Comment Re: How stupid can you be? (Score 1) 46

I tried an Odroid XU4 before, and there were lots of driver/kernel bugs. I had an Odroid N2+ at some point, but the USB connector failed. I can't say that I'm impressed with Odroid. I have not looked into Orange Pi. I'm just not familiar.

The Pi3B+ idles at about 3W. It's fanless. includes everything that's needed. Parts for it are easy to find. I had spare SD cards for it.
The Orange Pi 3B looks like it is superior hardware. But overkill to run a simple service like Infinitive. I bought the pair of Pi 3B+ for $80 on ebay, with basic plastic cases and PSUs. I was able to find convenient metal wall-mount cases for them on Amazon for my application. I'm not seeing equivalent ones for the Orange Pi 3B.

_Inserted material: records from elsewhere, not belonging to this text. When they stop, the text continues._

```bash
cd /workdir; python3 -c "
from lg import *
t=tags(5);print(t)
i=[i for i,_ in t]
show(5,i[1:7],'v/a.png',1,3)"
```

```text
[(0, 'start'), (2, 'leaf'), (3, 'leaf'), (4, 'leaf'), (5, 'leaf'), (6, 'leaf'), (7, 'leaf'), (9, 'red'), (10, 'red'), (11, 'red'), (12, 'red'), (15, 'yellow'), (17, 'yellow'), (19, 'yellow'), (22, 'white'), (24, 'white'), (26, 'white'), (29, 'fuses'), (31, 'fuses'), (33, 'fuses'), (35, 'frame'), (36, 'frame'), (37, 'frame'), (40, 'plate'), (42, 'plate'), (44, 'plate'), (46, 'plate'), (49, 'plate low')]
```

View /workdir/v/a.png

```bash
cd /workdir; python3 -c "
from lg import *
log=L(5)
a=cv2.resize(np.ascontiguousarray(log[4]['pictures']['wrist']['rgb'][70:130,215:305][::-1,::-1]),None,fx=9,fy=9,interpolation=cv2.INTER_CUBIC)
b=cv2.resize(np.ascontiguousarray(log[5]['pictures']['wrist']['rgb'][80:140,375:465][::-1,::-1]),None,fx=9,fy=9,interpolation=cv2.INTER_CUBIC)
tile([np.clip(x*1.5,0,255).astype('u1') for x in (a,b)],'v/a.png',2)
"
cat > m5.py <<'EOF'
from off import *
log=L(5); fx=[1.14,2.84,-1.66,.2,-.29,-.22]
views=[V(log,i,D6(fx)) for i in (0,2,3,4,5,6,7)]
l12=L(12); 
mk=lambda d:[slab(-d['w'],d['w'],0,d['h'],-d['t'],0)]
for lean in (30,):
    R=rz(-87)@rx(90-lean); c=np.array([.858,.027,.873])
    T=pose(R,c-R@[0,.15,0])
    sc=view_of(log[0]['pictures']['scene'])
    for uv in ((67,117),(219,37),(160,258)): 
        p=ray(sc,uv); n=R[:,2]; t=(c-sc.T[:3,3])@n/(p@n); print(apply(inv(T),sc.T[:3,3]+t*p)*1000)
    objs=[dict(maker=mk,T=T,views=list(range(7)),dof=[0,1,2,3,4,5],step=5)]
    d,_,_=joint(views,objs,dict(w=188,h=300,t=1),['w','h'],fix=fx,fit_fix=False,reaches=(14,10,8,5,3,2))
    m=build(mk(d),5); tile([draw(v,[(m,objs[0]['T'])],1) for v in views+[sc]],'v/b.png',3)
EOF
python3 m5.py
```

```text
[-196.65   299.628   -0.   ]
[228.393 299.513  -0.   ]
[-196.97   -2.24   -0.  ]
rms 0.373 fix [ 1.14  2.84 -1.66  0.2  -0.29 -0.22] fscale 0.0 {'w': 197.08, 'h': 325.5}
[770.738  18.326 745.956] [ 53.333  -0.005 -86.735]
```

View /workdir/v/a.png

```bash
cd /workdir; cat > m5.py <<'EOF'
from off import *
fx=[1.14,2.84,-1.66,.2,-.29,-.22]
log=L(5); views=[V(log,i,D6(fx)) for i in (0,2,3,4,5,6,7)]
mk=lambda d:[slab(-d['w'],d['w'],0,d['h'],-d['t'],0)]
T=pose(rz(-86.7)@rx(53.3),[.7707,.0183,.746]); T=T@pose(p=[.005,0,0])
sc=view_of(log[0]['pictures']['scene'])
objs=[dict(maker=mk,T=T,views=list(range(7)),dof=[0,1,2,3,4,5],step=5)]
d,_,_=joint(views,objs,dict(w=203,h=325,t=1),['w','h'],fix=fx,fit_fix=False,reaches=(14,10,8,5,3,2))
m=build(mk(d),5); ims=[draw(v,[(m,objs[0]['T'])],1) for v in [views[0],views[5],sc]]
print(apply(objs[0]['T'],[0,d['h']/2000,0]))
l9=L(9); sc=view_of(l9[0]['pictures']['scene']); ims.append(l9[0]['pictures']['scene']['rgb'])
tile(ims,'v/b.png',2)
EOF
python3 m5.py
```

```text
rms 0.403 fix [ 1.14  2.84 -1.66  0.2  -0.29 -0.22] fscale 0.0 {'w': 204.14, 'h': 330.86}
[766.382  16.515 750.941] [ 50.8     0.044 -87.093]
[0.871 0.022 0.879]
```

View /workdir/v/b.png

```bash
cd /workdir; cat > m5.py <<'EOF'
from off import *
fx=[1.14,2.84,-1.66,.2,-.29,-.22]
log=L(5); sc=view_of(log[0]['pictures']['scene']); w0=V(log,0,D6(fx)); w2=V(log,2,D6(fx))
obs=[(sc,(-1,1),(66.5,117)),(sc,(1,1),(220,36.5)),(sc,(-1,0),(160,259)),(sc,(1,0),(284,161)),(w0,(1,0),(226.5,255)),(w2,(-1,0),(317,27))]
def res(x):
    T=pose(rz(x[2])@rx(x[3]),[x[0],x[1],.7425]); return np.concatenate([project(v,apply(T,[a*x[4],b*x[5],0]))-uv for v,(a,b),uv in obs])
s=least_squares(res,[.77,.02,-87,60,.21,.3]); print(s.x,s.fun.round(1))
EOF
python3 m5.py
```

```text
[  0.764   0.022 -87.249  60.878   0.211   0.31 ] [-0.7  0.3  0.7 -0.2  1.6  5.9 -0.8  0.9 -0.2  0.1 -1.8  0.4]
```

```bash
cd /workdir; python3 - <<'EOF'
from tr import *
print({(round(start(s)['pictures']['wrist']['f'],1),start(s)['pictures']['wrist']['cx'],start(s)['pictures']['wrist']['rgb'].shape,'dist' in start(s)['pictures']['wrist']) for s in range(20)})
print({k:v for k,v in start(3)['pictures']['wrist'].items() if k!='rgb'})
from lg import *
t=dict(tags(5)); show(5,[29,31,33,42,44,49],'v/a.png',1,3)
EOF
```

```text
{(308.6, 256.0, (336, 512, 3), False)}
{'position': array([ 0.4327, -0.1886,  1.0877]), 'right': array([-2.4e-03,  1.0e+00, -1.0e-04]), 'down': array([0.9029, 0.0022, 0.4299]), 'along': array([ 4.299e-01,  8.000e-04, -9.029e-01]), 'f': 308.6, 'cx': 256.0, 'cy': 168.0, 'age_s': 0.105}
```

Comment Re: How stupid can you be? (Score 4, Informative) 46

Wrong. There are plenty of production uses for low power computers in embedded applications. I have two Raspberry Pi 3B+ running headless attached to the RS-485 bus of each of my Carrier HVAC system (one furnace, one heat pump). The low power consumption is a feature. Compute power is not needed to run the Go infinitive service.
And the Pi is indeed a computer. And Raspberry Pi OS is Linux.